Aetna (NYSE: AET) today announced that, as part of its long-term capital management strategy, it has entered into a three-year reinsurance agreement with Vitality Re II Limited. The agreement allows Aetna to reduce its required capital and provides $150 million of collateralized excess of loss reinsurance coverage on a portion of Aetna’s group commercial health insurance business.1 Vitality Re II is a newly formed insurance company which issued health insurance-linked notes in a private offering in connection with this agreement.

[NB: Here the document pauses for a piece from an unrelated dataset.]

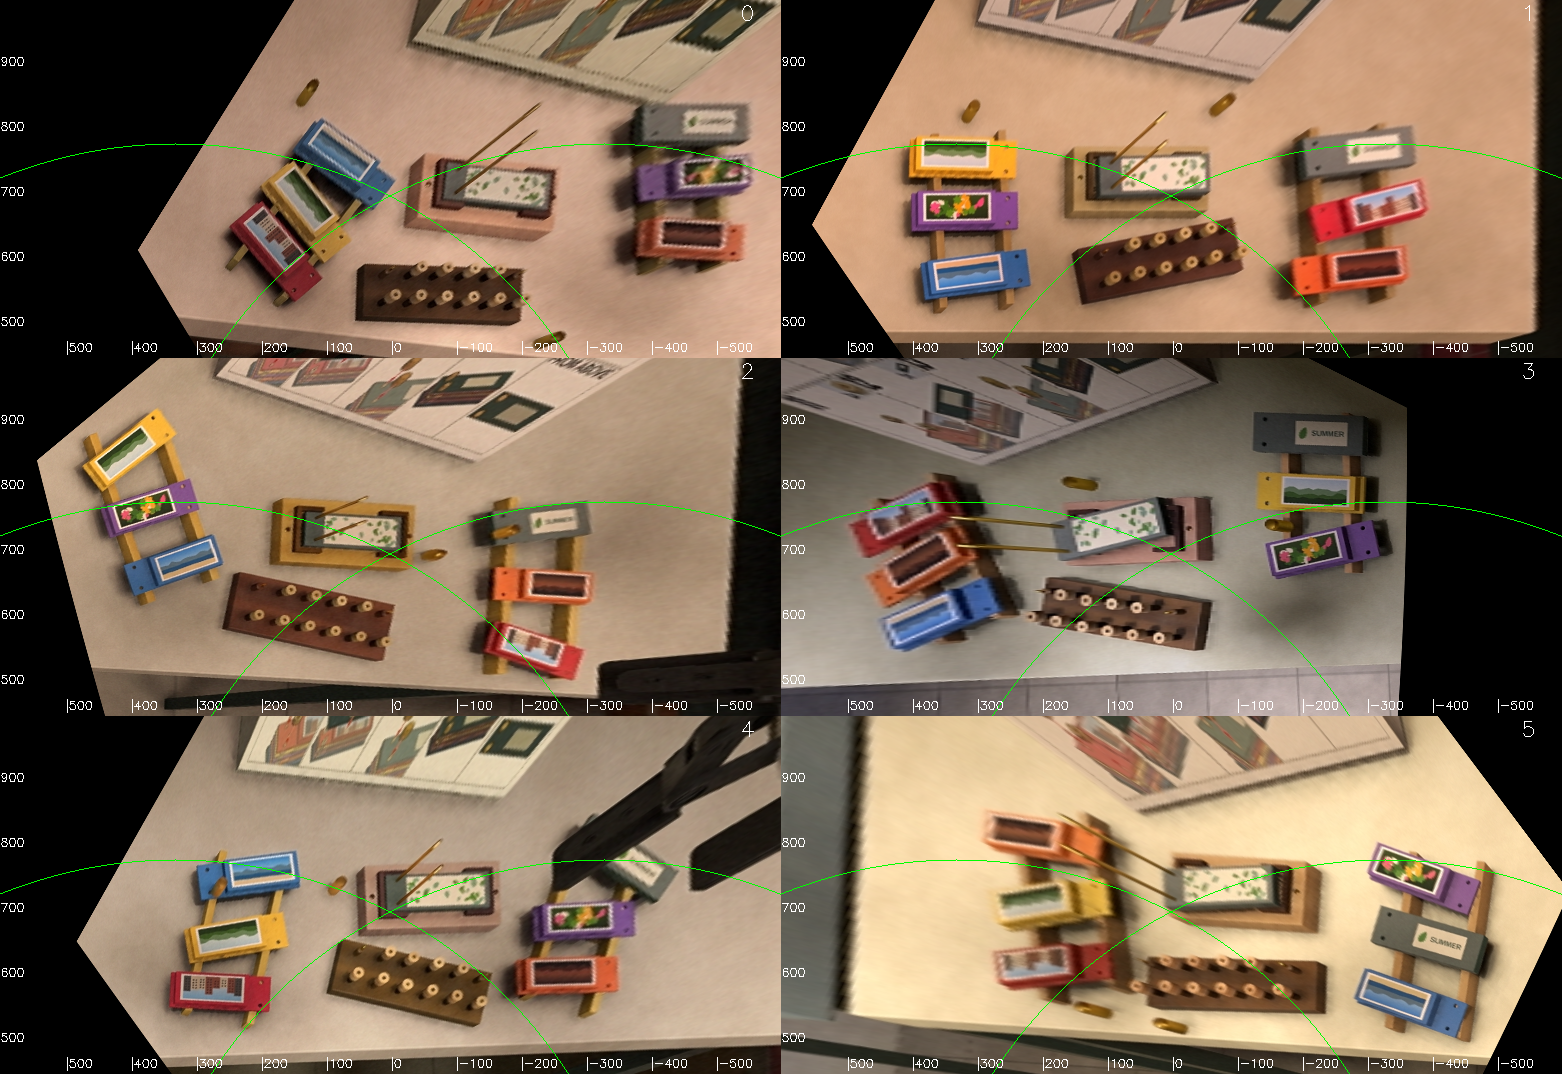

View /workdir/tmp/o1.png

“I am pleased to announce the successful completion of our second transaction, which allows Aetna to free up additional capital held with respect to the covered business, and deploy it accretively for other purposes,” said Joseph M. Zubretsky, senior executive vice president and CFO. “As with Vitality Re, this transaction provides catastrophic risk protection, improves our capital efficiency, and reduces our weighted average cost of capital.”

About Aetna

Aetna is one of the nation’s leading diversified health care benefits companies, serving approximately 33.8 million people with information and resources to help them make better informed decisions about their health care. Aetna offers a broad range of traditional, voluntary and consumer-directed health insurance products and related services, including medical, pharmacy, dental, behavioral health, group life and disability plans, and medical management capabilities and health care management services for Medicaid plans. Our customers include employer groups, individuals, college students, part-time and hourly workers, health plans, governmental units, government-sponsored plans, labor groups and expatriates. For more information, see www.aetna.com. To learn more about Aetna’s innovative online tools, visit www.aetnatools.com.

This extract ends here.